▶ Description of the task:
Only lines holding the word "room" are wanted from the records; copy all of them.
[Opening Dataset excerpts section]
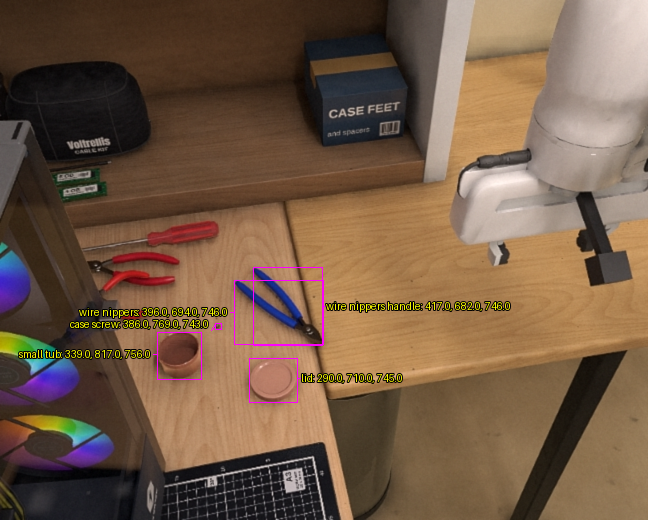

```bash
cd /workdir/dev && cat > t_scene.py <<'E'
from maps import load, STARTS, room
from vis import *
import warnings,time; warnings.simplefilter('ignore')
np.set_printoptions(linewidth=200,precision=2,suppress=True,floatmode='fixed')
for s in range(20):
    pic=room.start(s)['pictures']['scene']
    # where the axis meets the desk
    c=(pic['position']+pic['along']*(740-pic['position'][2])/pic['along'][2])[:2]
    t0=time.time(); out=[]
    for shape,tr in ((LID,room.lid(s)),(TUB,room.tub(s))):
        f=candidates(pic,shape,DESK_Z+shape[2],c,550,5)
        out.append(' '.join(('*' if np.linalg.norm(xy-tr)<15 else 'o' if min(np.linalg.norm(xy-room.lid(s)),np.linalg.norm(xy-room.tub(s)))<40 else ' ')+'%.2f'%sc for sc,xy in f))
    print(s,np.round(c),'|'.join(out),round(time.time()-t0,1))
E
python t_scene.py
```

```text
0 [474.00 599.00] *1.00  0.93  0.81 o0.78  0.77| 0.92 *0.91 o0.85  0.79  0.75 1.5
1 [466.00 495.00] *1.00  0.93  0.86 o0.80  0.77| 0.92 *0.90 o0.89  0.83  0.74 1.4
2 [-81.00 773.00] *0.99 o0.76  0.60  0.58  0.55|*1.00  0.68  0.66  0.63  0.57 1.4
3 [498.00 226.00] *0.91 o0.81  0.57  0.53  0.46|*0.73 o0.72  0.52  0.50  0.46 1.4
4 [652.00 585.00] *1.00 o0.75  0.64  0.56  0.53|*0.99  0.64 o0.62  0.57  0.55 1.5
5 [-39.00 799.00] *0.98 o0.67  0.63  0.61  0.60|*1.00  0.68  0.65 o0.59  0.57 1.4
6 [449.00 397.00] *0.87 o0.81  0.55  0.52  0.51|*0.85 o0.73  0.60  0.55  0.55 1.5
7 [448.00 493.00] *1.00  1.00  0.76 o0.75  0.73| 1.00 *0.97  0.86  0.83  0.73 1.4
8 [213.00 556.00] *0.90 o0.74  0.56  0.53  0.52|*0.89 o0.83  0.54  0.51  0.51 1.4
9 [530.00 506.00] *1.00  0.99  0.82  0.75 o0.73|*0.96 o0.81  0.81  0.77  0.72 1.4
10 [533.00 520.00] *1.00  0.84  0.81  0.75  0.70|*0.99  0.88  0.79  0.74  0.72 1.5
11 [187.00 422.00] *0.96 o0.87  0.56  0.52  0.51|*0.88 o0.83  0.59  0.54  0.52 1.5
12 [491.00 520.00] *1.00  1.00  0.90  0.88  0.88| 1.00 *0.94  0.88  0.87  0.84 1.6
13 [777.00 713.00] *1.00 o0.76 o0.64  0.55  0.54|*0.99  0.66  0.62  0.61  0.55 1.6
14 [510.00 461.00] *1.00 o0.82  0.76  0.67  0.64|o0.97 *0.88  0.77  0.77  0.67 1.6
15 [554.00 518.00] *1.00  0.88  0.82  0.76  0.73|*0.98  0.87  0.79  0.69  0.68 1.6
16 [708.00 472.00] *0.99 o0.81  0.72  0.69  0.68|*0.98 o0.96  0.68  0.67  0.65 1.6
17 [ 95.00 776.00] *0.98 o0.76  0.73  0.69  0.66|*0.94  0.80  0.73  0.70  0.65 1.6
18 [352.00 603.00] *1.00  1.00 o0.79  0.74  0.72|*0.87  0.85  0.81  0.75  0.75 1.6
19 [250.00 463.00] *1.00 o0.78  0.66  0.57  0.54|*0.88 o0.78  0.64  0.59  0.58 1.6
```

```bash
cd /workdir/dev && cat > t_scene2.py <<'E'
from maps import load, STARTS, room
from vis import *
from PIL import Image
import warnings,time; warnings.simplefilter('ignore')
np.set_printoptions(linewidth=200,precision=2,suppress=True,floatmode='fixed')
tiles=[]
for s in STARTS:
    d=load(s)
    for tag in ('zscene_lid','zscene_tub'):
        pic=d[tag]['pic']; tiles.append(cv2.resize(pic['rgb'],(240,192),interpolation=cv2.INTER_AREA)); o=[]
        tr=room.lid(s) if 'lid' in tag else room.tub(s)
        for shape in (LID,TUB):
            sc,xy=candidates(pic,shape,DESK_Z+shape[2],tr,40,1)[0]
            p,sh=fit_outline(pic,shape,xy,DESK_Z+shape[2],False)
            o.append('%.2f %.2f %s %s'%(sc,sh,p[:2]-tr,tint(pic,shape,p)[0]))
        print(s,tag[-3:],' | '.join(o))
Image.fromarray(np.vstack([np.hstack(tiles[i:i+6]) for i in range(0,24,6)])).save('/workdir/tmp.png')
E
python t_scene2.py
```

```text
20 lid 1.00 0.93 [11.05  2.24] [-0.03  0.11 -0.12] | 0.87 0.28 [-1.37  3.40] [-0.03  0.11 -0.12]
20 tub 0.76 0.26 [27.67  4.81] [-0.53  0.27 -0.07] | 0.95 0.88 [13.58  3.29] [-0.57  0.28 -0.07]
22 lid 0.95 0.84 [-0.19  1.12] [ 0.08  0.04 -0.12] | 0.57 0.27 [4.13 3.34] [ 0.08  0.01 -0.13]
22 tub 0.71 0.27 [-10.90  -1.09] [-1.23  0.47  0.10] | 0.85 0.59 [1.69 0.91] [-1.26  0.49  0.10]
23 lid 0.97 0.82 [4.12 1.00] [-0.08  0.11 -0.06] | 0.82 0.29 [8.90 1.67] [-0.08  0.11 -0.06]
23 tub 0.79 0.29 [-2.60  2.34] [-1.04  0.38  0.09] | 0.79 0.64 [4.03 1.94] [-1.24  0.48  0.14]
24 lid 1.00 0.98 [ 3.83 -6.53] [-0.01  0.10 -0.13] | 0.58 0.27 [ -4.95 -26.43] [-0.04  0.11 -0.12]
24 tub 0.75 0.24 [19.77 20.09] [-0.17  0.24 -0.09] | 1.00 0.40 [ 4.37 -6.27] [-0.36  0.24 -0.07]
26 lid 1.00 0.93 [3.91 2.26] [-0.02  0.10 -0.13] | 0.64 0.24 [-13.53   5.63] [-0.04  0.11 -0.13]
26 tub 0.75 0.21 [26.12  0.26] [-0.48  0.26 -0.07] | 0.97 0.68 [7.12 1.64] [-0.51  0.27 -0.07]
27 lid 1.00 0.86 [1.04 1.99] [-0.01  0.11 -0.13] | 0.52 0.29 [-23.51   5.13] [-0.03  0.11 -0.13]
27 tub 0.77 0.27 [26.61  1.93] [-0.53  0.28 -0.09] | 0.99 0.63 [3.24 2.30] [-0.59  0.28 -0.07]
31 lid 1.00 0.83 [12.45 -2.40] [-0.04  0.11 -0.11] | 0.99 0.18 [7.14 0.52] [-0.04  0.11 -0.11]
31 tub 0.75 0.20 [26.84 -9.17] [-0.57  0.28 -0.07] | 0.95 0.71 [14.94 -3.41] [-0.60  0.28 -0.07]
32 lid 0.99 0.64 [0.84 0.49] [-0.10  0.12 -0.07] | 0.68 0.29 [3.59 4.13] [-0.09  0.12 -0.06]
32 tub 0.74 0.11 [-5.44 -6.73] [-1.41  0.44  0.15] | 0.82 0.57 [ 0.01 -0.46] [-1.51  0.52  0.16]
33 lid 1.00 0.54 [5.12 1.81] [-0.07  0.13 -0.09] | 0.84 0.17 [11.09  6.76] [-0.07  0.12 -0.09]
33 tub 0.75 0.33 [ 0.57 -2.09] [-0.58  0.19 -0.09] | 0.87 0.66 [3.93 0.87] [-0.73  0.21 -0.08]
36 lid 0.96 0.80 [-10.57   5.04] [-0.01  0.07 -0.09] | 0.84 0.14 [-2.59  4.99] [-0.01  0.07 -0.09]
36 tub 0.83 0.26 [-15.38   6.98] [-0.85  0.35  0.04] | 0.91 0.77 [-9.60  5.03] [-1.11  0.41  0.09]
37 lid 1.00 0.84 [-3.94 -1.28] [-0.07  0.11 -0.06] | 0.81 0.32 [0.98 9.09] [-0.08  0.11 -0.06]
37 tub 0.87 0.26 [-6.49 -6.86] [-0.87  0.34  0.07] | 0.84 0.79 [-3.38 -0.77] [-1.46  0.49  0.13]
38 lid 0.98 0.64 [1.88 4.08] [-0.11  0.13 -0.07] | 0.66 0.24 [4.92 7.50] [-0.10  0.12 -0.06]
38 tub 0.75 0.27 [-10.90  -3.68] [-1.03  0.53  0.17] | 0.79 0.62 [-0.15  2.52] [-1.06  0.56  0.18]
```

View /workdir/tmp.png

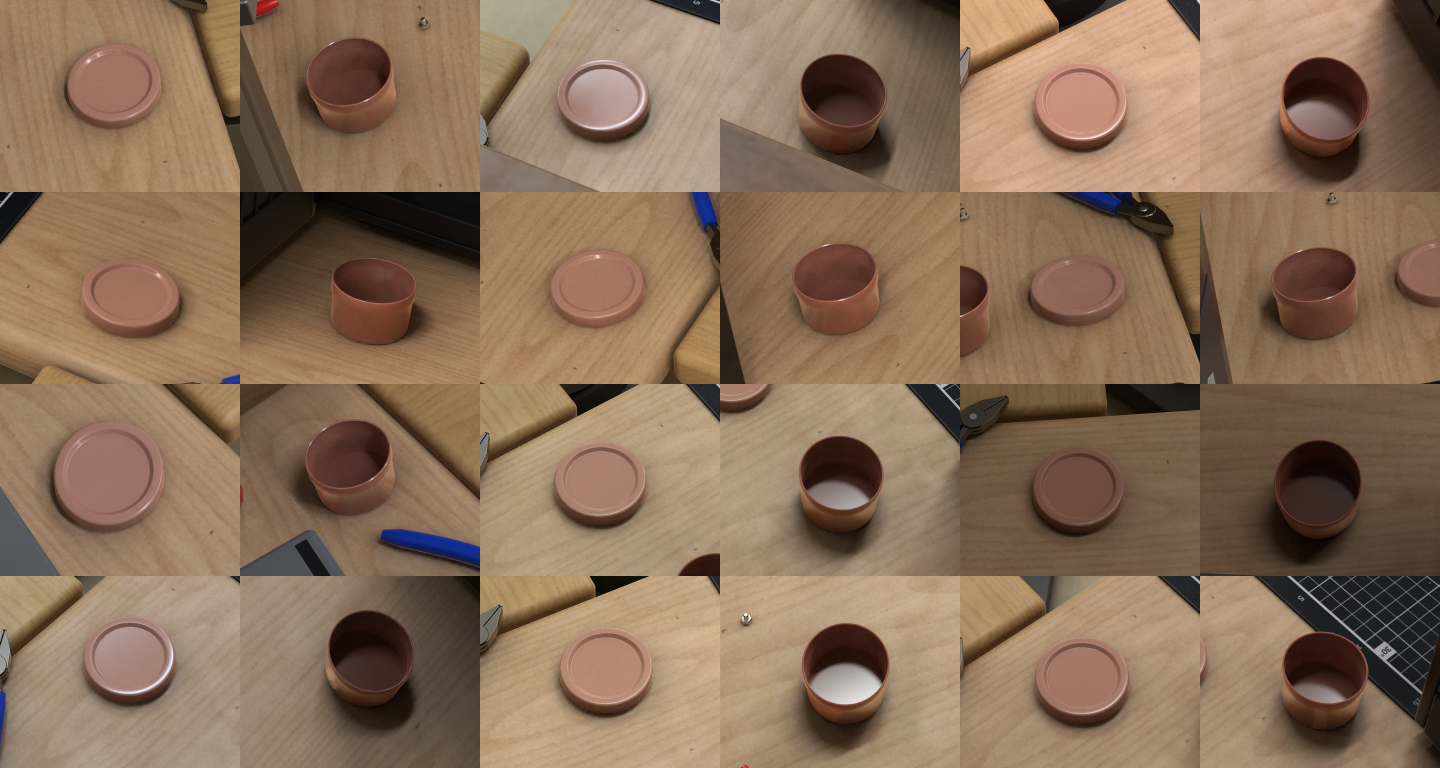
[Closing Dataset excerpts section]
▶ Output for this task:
from maps import load, STARTS, room
    pic=room.start(s)['pictures']['scene']
    for shape,tr in ((LID,room.lid(s)),(TUB,room.tub(s))):
        out.append(' '.join(('*' if np.linalg.norm(xy-tr)<15 else 'o' if min(np.linalg.norm(xy-room.lid(s)),np.linalg.norm(xy-room.tub(s)))<40 else ' ')+'%.2f'%sc for sc,xy in f))
from maps import load, STARTS, room
        tr=room.lid(s) if 'lid' in tag else room.tub(s)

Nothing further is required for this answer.